Option 1 - complete recursive enumeration. There is one recursive function, which is passed the next number, the current sum and the current list of taken numbers. The function either takes the next number or skips it and is called recursively for the next number. If the amount is too large, it is simply returned immediately. If the sum is n - displays the current numbers and returns.
It is possible to store a list of taken numbers in a global array/list. But you have to carefully roll it back. Before the recursive call, if a new number has been added, then after calling it, remove it from the array / list. So the memory consumption will be O(n) instead of O(n^2).
Something like this:

void Generate(int n, int next, int sum, vector<int> taken) {
  if (next > n || sum > n) return;
  if (sum == n) {
   Output(taken);
  }
  Generate(n, next+1, sum, taken);
  taken.push_back(next);
  Generate(n, next+1, sum+next, taken);
}

...

Generate(n, 1, 0, {});

But this solution will not be the fastest - because it will go into long "dead ends".
Option 2 is an optimized iteration that doesn't iterate over anything extra. First, as in the knapsack problem, when solving dynamic programming, we find all the options to score each amount.
Get a two-dimensional array nx (n+1). d[i][j] will store whether sum j can be collected using numbers from 1 to i.
Base - d[0][0] = true (no numbers - you can dial zero), d[i][0] = false (no numbers. You can't dial zero).
recalculation: d[i][j] = d[i-1][ji] or d[i-1][j] (either we take the current number or not)
Naturally, the first option is considered only if i<=j. You can count this array either with a recursive memory function or just stupidly with two nested loops.
Then we modify our recursive function from the first option. Now it will seem to go from the end and the parameters will be - how many first numbers we can use, how much we should dial and what larger numbers have already been taken. The function again has 2 options - either we take the current number or not. But at the same time, we look in the d[][] array, and can we even dial the required amount with the numbers given to us. If not, we return immediately. When we come to the remaining sum of 0, we display the dialed numbers.
Both solutions have O(2^n) time complexity, but the second one will be several times faster because it doesn't iterate over any dead ends.
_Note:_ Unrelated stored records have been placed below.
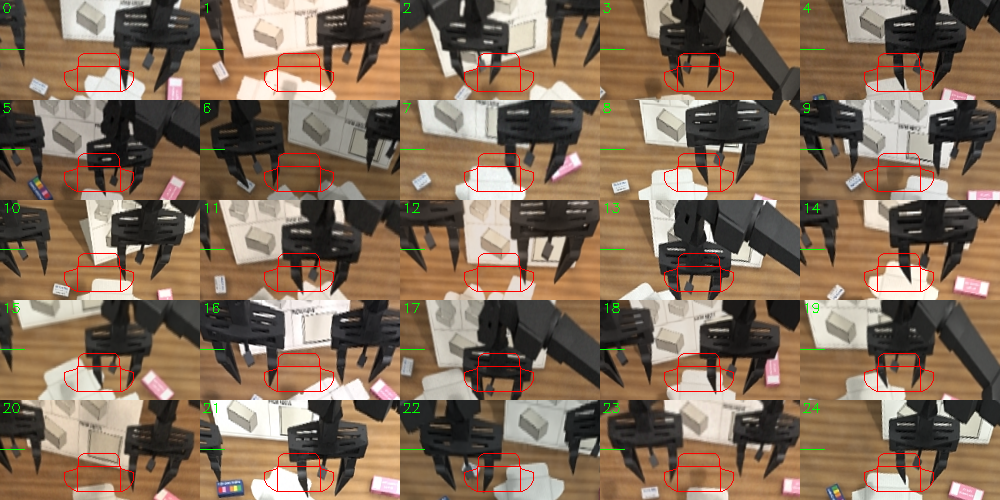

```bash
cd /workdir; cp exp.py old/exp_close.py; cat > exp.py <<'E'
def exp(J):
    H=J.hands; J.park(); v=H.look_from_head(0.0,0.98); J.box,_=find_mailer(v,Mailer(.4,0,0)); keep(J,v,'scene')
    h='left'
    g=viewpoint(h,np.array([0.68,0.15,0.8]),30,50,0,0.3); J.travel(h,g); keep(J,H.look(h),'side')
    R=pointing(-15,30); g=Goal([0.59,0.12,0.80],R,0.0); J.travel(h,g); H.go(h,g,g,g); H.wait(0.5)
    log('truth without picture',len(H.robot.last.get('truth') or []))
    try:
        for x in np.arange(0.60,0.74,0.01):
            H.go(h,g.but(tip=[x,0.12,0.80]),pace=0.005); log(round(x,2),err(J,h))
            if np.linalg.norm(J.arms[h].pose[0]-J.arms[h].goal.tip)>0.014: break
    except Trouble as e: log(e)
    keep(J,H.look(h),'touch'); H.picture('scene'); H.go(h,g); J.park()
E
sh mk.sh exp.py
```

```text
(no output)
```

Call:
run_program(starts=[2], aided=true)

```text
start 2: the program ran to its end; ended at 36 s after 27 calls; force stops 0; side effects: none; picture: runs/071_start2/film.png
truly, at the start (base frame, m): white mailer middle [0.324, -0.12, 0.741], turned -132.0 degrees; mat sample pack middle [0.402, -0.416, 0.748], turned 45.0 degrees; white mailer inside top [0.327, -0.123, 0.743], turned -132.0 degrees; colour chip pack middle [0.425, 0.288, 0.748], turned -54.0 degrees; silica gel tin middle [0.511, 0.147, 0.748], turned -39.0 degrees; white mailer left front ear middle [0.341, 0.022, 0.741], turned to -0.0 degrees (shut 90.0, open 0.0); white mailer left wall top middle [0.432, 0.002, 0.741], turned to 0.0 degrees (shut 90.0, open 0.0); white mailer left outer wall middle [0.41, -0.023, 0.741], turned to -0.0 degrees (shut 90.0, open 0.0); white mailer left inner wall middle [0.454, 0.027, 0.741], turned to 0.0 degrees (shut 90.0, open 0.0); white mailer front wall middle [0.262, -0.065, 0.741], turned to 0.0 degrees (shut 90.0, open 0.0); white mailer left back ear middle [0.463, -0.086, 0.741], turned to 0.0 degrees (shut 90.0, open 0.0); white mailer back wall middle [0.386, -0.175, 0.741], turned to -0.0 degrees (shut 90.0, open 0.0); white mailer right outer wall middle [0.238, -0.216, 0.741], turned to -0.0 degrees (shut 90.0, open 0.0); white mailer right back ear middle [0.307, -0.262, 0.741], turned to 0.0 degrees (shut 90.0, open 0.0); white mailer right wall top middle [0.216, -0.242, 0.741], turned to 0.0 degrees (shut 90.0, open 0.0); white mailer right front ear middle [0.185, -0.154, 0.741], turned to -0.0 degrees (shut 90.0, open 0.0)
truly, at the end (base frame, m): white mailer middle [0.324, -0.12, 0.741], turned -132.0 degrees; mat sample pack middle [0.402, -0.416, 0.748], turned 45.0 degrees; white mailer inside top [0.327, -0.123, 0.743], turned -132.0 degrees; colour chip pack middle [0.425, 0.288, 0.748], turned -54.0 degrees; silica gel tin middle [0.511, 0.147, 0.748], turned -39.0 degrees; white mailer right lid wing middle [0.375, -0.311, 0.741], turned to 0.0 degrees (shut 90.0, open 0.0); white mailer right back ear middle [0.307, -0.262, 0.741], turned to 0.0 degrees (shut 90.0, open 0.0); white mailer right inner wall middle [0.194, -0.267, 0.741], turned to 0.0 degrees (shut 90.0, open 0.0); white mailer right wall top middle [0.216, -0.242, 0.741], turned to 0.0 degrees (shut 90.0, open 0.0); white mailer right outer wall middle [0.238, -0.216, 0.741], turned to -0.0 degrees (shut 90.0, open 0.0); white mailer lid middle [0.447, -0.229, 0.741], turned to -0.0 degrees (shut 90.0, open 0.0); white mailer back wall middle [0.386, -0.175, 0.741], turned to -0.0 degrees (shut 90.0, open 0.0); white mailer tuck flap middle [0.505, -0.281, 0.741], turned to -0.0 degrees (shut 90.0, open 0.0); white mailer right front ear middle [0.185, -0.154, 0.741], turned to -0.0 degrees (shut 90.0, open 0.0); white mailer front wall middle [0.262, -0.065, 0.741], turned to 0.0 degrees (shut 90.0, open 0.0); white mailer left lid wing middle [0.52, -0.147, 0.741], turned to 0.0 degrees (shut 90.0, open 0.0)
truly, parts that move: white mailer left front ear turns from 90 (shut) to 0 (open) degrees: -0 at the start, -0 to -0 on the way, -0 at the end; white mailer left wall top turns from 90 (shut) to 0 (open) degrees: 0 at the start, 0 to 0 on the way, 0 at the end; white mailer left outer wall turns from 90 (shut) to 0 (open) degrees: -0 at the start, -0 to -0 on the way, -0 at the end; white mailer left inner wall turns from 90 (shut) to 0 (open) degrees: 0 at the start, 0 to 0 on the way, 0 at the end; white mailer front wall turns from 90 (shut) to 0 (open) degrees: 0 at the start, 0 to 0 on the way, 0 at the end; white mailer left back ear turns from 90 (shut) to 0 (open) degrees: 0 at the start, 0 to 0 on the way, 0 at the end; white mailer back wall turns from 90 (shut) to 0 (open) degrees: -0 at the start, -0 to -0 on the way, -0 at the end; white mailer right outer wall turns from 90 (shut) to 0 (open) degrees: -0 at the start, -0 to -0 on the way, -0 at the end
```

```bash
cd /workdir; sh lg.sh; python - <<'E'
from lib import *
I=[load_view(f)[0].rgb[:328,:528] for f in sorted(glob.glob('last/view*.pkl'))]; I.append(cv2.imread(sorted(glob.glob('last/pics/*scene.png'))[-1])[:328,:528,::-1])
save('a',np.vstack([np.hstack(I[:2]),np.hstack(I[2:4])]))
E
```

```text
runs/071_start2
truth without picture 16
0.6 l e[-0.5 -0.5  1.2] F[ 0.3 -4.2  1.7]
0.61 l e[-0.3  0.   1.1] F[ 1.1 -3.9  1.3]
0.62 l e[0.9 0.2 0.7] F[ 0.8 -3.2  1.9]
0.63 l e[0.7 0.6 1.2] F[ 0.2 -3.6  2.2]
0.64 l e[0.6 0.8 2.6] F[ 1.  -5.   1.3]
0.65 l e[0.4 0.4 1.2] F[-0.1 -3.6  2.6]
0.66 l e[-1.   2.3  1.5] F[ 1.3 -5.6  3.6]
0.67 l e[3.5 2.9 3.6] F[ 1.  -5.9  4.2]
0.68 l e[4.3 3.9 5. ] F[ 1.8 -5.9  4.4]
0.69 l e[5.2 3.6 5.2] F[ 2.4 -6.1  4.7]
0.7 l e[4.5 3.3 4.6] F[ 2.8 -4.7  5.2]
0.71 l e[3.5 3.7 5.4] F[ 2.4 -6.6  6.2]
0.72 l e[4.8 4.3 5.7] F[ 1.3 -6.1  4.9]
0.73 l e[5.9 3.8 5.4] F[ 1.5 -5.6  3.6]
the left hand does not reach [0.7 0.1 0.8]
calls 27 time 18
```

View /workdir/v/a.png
Perhaps, if you think about it, you can get rid of dynamic programming and generally derive a formula when you can collect a given number k from numbers from 1 to i (maybe there is a formula like i*(i+1)/2 <= k).
If your task is not to display all the sets (there are a lot of them! About 2 ^ n), but to count their number, then there is no need for recursive enumeration, but you can modify dynamic programming, which will instead of true / false count how many ways to collect numbers from i sum j. there will be a formula of the form d[i][j] = d[i-1][j] + d[i-1][ji]. Then the whole solution will be O(n^2) in time and can be done O(n) in memory if you think a little (and store only two or one row of the matrix d).

X
xmoonlight, 2020-07-08
@xmoonlight

Binary tree traversal.

U
uvelichitel, 2020-07-08
@uvelichitel

If you have a pairing algorithm, just apply it recursively to the elements of the pairs.

S
Somewhere Intech, 2020-07-08
@john36allTa

works on small ones, there is no way to check on large ones

function* genz( n ){
  for ( let i = n-1; i > 1; i--){
    let a = n - i;
    if (a < i) yield [i,a]
    for (let d of [...genz(a)])
      if (!d.some(value => value >= a || value >= i)) yield [i, ...d]
  }
}

//pretty print
console.log([...genz(13)].map(v=>v.join(' + ')).join('\r\n'), '\r\n');

Z
Zanak, 2020-07-09
@Zanak

This option seems to work:

package main

import "fmt"

func sum(s []int) int {
  result := 0
  for _, v := range s {
    result = result + v
  }
  return result
}

func main() {
  n := 10000
  var stack []int
  p := n - 1
  for p > 0 {
    stack = append(stack, p)
    for j := p - 1; j > 0; j-- {
      stack = append(stack, j)
      cur := sum(stack)
      if cur < n {
        continue
      } else if cur == n {
        fmt.Printf("%++v\n", stack)
      }
      stack = stack[:len(stack)-1]
    }
    stack = nil
    p--
  }
}

I'm sorry, I don't write on node.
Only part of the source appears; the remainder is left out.